Tasked with this effort was Absci’s Denovium™ Engine, an artificial intelligence platform focused on biological sequence and functional data, including DNA and proteins. In fact the name Denovium came from the vision of designing proteins completely from scratch, ie. De novo using artificial intelligence.
Most relevant to this case study was our deep learning model of protein function, which is the most comprehensive model for determining a protein’s function directly from its sequence. It was trained on a massive curated dataset of more than 100M proteins, each of which was annotated with up to 30 distinct functional tasks, and more than 700 thousand functional labels. This includes functional ontologies, sequence homology, structural information, enzymatic activity, taxonomy, transmembrane regions, signal peptides, subcellular location and much more. It allows for real-time annotation of protein sequences, including those with unknown function and even those with no known sequence homologs.
Thanks to the speed of deep learning inference, we were able to use this model to reannotate the entirety of the Uniprot protein database over the course of a weekend on consumer-grade hardware, essentially distilling and enhancing decades of academic research.
A key feature of our AI protein model is the transformation of protein sequence data into a high-dimensional functional representation, or embedding. You can think of an embedding as a numeric vector, which represents a summary of a protein’s collective function. These embeddings serve as a mathematically powerful tool for replacing much of traditional bioinformatics approaches, while also greatly increasing the power to generalize to novel proteins.
An important example of this is the ability to search for novel functional homologs. This is done by first organizing the entire protein universe into the functional embedding space. The picture on the top right shows a 3D representation of this for half a million distinct proteins. Once indexed, proteins of interest can be used as search queries to find novel functional homologs by searching for neighbors in the functional space. This is similar to how other state-of-the-art search engines operate.

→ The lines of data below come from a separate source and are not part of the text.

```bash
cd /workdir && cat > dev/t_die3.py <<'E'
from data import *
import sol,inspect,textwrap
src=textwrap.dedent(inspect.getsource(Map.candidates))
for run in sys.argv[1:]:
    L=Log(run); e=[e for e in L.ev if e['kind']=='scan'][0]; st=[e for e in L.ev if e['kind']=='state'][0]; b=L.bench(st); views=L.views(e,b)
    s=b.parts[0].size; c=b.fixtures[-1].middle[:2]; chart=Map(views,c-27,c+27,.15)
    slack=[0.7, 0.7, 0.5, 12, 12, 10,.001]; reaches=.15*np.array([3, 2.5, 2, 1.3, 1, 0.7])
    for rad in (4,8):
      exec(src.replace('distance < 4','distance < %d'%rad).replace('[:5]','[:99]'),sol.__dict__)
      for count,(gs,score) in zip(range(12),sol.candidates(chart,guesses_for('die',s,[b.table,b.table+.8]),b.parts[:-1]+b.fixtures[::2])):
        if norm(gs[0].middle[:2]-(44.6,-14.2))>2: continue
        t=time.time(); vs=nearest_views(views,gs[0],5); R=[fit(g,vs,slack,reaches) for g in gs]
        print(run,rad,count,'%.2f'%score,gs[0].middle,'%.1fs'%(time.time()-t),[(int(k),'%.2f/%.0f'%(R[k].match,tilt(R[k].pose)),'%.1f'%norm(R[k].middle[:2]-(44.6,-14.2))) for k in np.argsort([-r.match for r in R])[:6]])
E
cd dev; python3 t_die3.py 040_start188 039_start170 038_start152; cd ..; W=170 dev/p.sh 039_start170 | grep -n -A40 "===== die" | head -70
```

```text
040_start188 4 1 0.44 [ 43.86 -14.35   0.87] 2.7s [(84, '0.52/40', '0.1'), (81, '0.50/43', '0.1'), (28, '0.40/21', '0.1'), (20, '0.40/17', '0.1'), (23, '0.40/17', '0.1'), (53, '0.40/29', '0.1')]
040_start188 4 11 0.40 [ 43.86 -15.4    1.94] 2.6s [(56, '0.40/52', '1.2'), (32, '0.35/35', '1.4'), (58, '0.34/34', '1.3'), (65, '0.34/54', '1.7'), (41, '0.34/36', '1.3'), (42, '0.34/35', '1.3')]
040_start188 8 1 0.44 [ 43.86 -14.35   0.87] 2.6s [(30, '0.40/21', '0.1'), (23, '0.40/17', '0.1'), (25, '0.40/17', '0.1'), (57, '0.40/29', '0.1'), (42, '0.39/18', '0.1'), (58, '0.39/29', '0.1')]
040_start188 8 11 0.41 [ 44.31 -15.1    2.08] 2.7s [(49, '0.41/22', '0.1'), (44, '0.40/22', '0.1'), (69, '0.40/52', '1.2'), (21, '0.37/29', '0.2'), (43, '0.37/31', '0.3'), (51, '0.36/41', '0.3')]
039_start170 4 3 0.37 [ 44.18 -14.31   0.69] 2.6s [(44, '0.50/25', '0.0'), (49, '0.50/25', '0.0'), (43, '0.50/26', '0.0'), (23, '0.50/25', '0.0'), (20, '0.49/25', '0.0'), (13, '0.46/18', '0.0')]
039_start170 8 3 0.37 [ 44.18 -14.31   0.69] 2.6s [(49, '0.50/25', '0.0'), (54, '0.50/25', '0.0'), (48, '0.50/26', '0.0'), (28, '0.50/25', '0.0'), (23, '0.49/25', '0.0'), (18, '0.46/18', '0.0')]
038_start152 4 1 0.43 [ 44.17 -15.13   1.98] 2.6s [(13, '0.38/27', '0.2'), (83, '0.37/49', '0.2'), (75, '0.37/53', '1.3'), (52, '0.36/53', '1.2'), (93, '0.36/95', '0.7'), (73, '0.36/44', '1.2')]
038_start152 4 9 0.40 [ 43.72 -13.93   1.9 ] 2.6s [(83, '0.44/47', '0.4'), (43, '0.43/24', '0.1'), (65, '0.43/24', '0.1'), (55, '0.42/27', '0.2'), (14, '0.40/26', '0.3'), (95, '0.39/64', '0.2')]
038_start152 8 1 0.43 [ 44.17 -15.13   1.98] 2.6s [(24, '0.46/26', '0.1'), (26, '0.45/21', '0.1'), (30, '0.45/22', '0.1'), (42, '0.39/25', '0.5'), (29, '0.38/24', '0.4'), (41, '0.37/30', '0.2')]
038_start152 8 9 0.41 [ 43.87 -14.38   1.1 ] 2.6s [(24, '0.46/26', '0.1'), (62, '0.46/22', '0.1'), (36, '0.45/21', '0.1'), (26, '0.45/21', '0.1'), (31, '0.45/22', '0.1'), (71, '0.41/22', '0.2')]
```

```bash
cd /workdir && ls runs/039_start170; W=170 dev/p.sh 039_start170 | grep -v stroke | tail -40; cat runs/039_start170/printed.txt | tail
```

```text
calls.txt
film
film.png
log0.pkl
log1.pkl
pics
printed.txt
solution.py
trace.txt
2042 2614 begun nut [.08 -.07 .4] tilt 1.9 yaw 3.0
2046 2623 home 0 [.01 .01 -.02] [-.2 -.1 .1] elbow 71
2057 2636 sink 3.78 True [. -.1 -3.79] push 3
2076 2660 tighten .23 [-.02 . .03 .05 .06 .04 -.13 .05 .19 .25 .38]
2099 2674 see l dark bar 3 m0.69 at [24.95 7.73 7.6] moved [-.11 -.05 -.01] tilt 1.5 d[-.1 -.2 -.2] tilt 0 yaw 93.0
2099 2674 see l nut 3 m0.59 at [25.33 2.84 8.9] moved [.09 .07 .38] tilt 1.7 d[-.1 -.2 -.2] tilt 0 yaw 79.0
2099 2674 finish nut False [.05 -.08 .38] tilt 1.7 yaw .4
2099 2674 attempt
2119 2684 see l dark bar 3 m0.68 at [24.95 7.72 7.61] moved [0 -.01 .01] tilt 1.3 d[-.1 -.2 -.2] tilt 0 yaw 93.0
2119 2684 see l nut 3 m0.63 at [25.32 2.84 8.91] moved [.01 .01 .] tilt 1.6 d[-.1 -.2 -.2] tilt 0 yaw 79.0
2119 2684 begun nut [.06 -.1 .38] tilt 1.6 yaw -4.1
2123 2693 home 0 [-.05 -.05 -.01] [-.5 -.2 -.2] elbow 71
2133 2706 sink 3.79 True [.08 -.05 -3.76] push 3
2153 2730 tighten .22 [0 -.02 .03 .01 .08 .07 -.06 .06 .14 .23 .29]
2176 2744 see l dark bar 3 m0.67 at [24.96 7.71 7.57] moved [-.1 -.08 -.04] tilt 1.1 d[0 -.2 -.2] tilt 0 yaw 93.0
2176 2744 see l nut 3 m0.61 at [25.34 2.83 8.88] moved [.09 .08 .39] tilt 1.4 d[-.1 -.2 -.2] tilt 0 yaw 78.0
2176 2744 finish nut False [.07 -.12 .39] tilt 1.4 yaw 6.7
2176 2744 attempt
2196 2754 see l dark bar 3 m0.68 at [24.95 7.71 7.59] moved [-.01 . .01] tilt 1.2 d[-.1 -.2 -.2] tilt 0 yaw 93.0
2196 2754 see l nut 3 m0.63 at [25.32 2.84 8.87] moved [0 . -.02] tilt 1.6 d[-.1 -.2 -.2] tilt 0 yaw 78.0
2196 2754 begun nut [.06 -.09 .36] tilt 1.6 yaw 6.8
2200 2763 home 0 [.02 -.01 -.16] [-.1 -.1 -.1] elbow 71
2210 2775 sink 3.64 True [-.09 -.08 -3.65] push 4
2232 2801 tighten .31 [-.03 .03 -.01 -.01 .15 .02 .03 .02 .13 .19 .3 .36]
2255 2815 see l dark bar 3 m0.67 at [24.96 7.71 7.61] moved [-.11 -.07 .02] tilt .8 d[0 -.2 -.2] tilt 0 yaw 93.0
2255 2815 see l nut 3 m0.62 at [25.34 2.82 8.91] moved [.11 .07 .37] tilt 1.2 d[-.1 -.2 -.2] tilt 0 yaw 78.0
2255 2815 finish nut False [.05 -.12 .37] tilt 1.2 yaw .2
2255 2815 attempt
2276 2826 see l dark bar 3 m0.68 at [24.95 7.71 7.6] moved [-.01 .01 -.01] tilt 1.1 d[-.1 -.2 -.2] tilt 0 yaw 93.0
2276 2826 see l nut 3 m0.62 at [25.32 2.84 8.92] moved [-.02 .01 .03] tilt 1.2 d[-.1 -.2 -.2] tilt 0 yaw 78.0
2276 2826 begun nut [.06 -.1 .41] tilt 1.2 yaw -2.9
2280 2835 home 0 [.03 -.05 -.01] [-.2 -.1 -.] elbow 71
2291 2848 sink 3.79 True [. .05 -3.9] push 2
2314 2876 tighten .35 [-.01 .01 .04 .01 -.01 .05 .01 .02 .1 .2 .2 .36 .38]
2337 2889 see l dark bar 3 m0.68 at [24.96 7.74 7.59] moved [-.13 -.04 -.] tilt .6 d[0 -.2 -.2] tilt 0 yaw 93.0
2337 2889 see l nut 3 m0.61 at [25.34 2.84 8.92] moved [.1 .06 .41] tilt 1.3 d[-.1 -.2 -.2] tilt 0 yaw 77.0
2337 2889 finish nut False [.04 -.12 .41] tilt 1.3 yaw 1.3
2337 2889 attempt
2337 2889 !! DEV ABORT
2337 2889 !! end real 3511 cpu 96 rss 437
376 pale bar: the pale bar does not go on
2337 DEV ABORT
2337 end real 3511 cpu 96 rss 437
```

Our AI-based search technology was used for the purpose of characterizing the chaperone universe to identify useful proteins to coexpress in the SoluPro™ cell line and achieve higher titers and quality. We did this by using a comprehensive list of known chaperones as in the functional homolog search.
The resulting candidates were too many to synthesize and test individually, so the model was tasked with organizing the candidate proteins into 1000 distinct functional groups. The most representative protein from each group was then synthesized for laboratory validation. We knew this approach of organizing hits functionally would better cover the test space and have a much higher chance of success than traditional top-N ranking approaches.
We used our proprietary ACE assay to screen chaperone candidates for the production of a very difficult to express fAb. We soon found an exciting hit we named XYZ. It was a putative alkyl hydroperoxide reductase C. originally discovered in a root bacterium and was not previously considered a chaperone using traditional screening approaches. When coexpressed with our protein-of-interest, it was found to nearly double the titer and improve the quality of the product, meeting a key milestone for our partner.
This use case serves as an exciting practical demonstration towards our vision of deploying AI for proteins and strain engineering.